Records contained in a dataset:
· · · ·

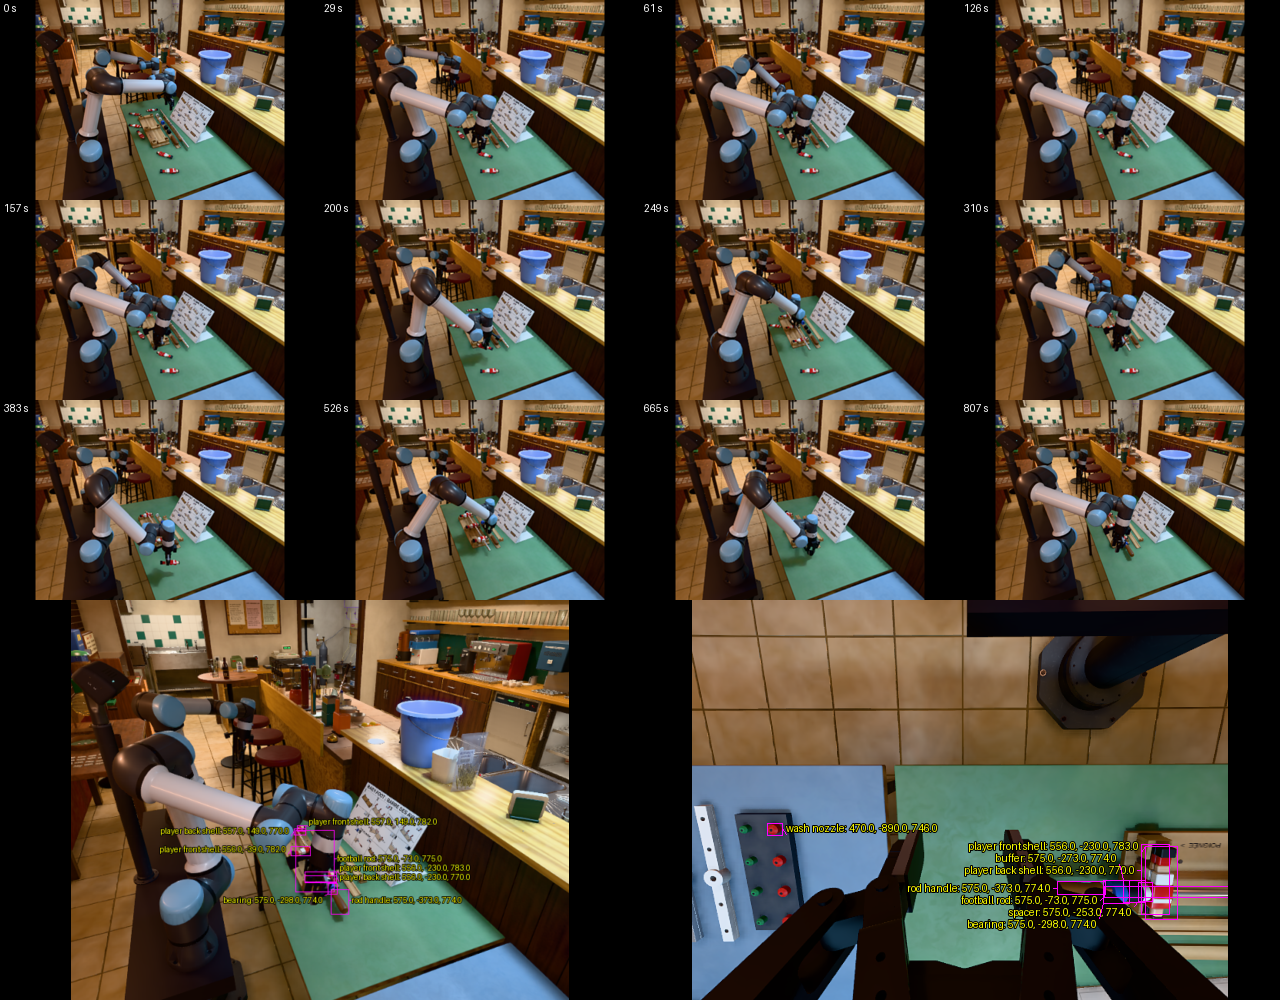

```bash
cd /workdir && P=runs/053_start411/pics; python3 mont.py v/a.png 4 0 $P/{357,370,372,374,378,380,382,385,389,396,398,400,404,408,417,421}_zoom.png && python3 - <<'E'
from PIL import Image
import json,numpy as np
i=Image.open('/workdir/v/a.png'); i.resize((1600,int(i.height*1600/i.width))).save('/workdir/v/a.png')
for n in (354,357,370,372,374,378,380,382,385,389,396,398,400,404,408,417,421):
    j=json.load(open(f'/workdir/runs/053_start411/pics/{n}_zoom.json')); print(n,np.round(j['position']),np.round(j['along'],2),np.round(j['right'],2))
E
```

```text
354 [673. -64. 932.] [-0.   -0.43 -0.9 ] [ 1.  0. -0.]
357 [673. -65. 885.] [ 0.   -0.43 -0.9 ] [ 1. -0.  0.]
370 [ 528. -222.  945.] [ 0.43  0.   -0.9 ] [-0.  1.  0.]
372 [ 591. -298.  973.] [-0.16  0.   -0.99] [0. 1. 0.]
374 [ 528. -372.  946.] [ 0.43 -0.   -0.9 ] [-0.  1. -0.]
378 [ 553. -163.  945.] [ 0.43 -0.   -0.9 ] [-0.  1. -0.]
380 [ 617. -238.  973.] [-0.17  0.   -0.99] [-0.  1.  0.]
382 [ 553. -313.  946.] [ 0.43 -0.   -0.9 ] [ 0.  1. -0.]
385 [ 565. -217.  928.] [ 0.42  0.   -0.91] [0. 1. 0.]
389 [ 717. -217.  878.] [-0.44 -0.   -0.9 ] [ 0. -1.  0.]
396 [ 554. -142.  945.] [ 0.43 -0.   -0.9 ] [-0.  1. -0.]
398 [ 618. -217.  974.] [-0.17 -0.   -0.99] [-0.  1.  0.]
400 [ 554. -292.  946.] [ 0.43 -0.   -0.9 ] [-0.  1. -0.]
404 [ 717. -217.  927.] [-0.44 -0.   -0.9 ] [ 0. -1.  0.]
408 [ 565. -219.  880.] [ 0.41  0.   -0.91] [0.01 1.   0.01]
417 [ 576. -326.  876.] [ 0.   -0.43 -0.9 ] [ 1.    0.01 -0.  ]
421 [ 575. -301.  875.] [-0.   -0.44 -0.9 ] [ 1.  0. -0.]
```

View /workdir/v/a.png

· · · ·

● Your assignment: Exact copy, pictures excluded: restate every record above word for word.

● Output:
```bash
cd /workdir && P=runs/053_start411/pics; python3 mont.py v/a.png 4 0 $P/{357,370,372,374,378,380,382,385,389,396,398,400,404,408,417,421}_zoom.png && python3 - <<'E'
from PIL import Image
import json,numpy as np
i=Image.open('/workdir/v/a.png'); i.resize((1600,int(i.height*1600/i.width))).save('/workdir/v/a.png')
for n in (354,357,370,372,374,378,380,382,385,389,396,398,400,404,408,417,421):
    j=json.load(open(f'/workdir/runs/053_start411/pics/{n}_zoom.json')); print(n,np.round(j['position']),np.round(j['along'],2),np.round(j['right'],2))
E
```

```text
354 [673. -64. 932.] [-0.   -0.43 -0.9 ] [ 1.  0. -0.]
357 [673. -65. 885.] [ 0.   -0.43 -0.9 ] [ 1. -0.  0.]
370 [ 528. -222.  945.] [ 0.43  0.   -0.9 ] [-0.  1.  0.]
372 [ 591. -298.  973.] [-0.16  0.   -0.99] [0. 1. 0.]
374 [ 528. -372.  946.] [ 0.43 -0.   -0.9 ] [-0.  1. -0.]
378 [ 553. -163.  945.] [ 0.43 -0.   -0.9 ] [-0.  1. -0.]
380 [ 617. -238.  973.] [-0.17  0.   -0.99] [-0.  1.  0.]
382 [ 553. -313.  946.] [ 0.43 -0.   -0.9 ] [ 0.  1. -0.]
385 [ 565. -217.  928.] [ 0.42  0.   -0.91] [0. 1. 0.]
389 [ 717. -217.  878.] [-0.44 -0.   -0.9 ] [ 0. -1.  0.]
396 [ 554. -142.  945.] [ 0.43 -0.   -0.9 ] [-0.  1. -0.]
398 [ 618. -217.  974.] [-0.17 -0.   -0.99] [-0.  1.  0.]
400 [ 554. -292.  946.] [ 0.43 -0.   -0.9 ] [-0.  1. -0.]
404 [ 717. -217.  927.] [-0.44 -0.   -0.9 ] [ 0. -1.  0.]
408 [ 565. -219.  880.] [ 0.41  0.   -0.91] [0.01 1.   0.01]
417 [ 576. -326.  876.] [ 0.   -0.43 -0.9 ] [ 1.    0.01 -0.  ]
421 [ 575. -301.  875.] [-0.   -0.44 -0.9 ] [ 1.  0. -0.]
```

View /workdir/v/a.png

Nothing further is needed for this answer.